Şems-i Tebrizi’ye soracak olursak; “Eğer susarsan konuşman daha aydınlık olur. Çünkü sükûtta hem sessizliğin ışığı hem de konuşmanın faydası gizlidir” diyecektir. Attar’ın Pendname’sine kulak verecek olursak, O’nun nasihati bizi sessizliğin sesine çağıracaktır. “Kim ki, kurmuştur sükûttan bir köşe/ Duymamıştır emniyetten endişe.”  Mevlana, gönül dili için susmayı önerecektir bize. Zira gönül sözü ancak sükût ile söylenebilecektir. “Her zerrende iki yüz dil olsa da söylesen, gönül yine de ifadeye sığmaz” O yüzden “ehli arif konuşursa mahvolur denilmiştir.” Dili durmak bilmeyenin, kalbi konuşamaz. Susmak lazım, çünkü kalbimizin konuşması dilimizde sükûtuna bağlıdır. Söz sükûta düşmeli, söz sükûta dokunmalı, sükûtta sükûnu bulmalı. “Söz lal olur sükûta ulaşır; Sükût sükûn bulur irfana bulaşır.”

Tanpınar için sükût “Huzur”a b/ulaşacaktır. “Başım sükûtu öğüten uçsuz, bucaksız değirmen; İçim muradına ermiş abasız, postsuz bir derviş” Hakikat için sessizliğin sesine kulak vermek gerekecektir. Zaman, an ve hakikat; göklerle yakınlaşmanın muhteşem üçlüsüne dönüşecektir. “Ey sükûtun bir nefeste yaktığı billûr avize!/ Bu esrarlı müselleste gökler yakınlaştı bize…”

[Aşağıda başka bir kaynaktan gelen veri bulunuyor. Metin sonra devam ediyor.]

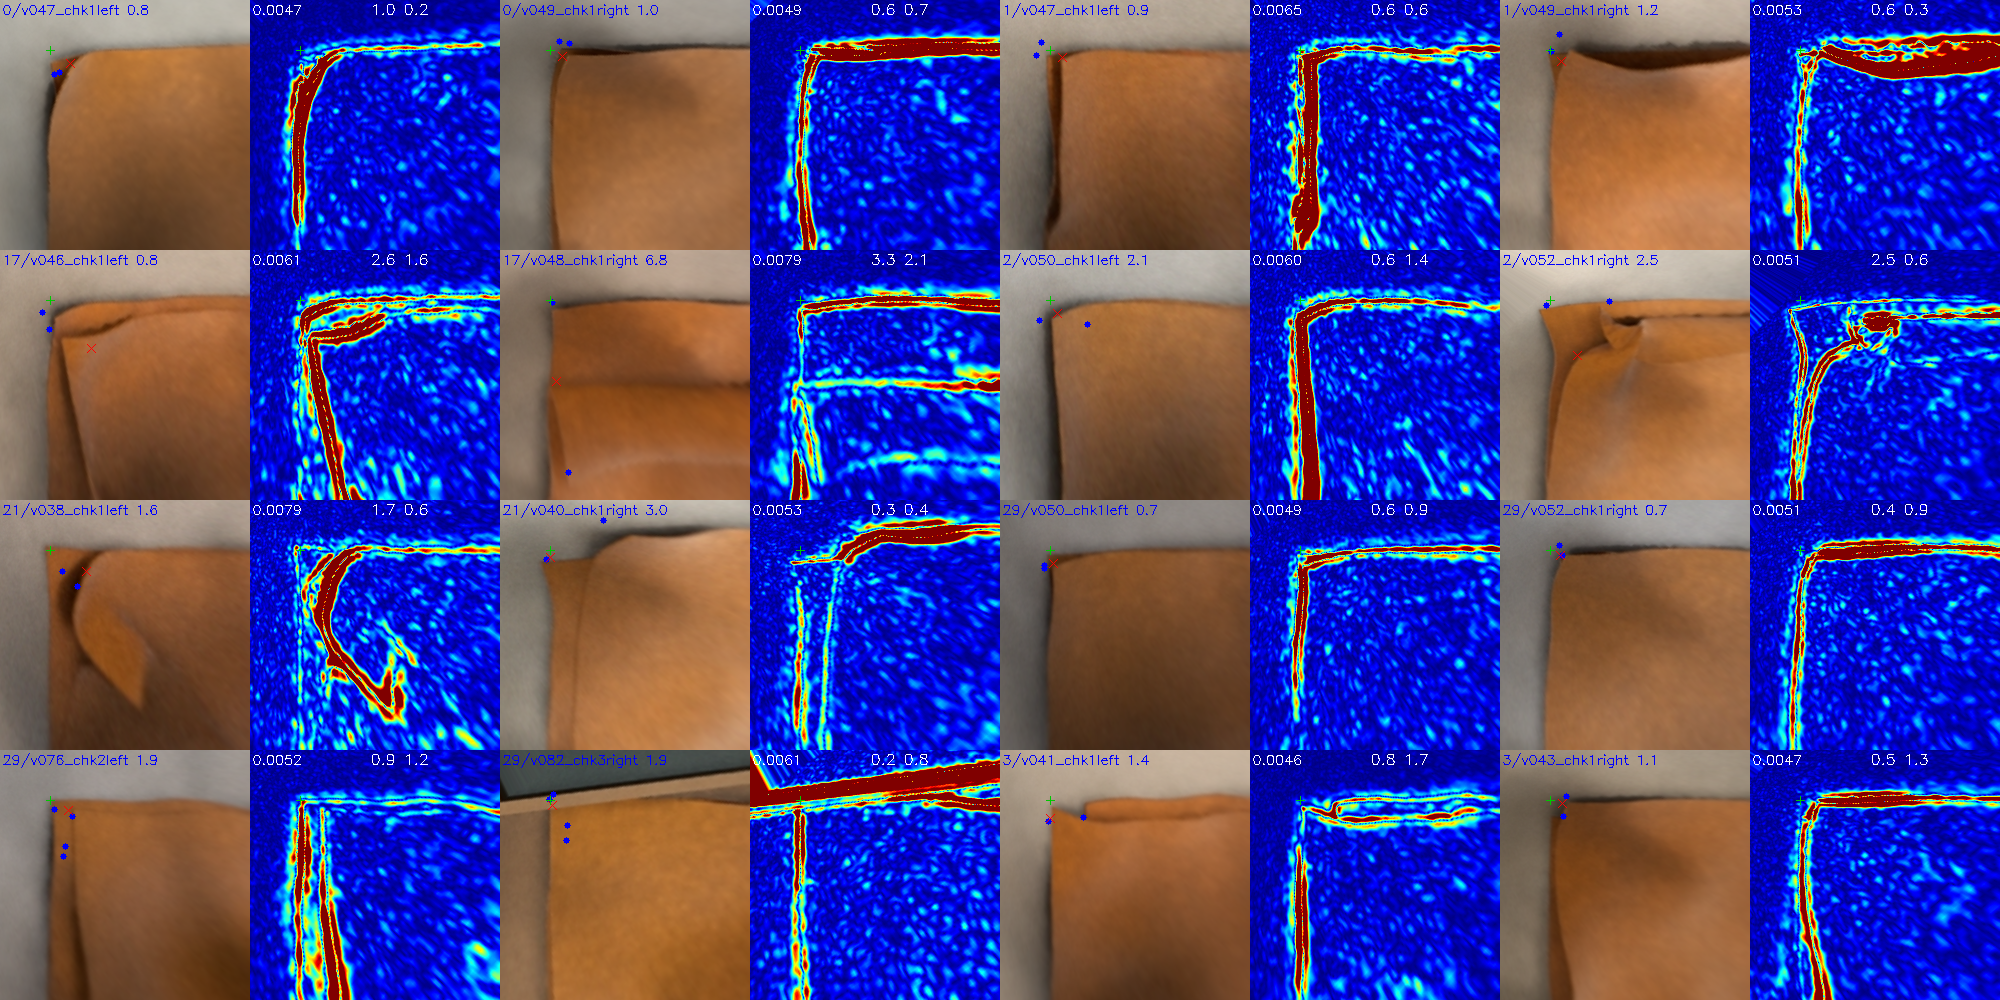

Nuri Pakdil’i susmaya iten neydi: “Klas Duruş” için “Sükût Sureti”ne, insanın en uzun cümlesine sığınacaktı. “Çoğu zaman, susmak, konuşmaktan daha kıymetlidir, hayırlıdır. Söz biter, fakat sükût hiç bitmez. Çünkü sükût, dünyanın en uzun cümlesidir.” On üç yıl susacaktı Nuri Pakdil. Belki de en çok sustuğu dönemde eylemini sürdürecekti. On üç yıl sonra sükût suretinde 33 beyit ile suskunluğunu bir derviş edasıyla zikre dönüştürecekti. Sükût onun için bir silaha dönüşecektir. “Hayır! Yazar havlu atmaz. Olsa olsa, sükûtunu duvara asar, tüfek gibi; bakar.”

 “Elli üç yaşındayım. Kırk senedir söz orucu tutuyorum. En az yirmi senedir, yirmi beş senedir yazı orucu tutuyorum. Ne yazarım, ne çizerim.” Fethi Gemuhluoğlu, o meşhur, “Dostluk Üzerine” adlı sohbetini, “Kırk yıllık söz orucu”nun ardından yapmıştır. Ve bu sohbet halen susmamıştır. Her dem konuşmaya, konuşulmaya devam diyor… 

Sezai Karakoç yazdığı onca kitabın ardından niçin susmuştu? “Söylenecek sözler tükendi artık ne desem boş sözden geçtim artık sükût ne hoş.” Kim bilir belki de, “Ruhun Dirilişi” için ve de “İnsanlığın Dirilişi” için sessizliğin yoğunluğuna muhtaçtı insan ve insanlık ve dünya.  Ya İstiklal şairimiz, o bize sükûta dair ne söyleyecektir: Sessizliği değil midir, onu bugün de var kılan? Akif’in hüznü ve sükûtudur; bugün hala sesini kulaklarımızda hissedişimizin, onun inleyişini bugün de dinleyişimizin nedeni. “Yoktur elemimden şu sağır kubbede bir iz; İnler 'Safahat'imdaki hüsran bile sessiz!”

Sükût; Cahit Zarifoğlu’nda, sözün şehvetinden kurtulabilmenin yolu olacaktı. “Sözde şehvet, dilde şehvet; hani sükût, tevazu, uzlet.” Nazım Hikmet için insanın yükselişi için sükût etmek gerekecekti. "Gebedir her sükût bir yükselişe. Ne mümkün karşı koymak bu köpürmüş gelişe..."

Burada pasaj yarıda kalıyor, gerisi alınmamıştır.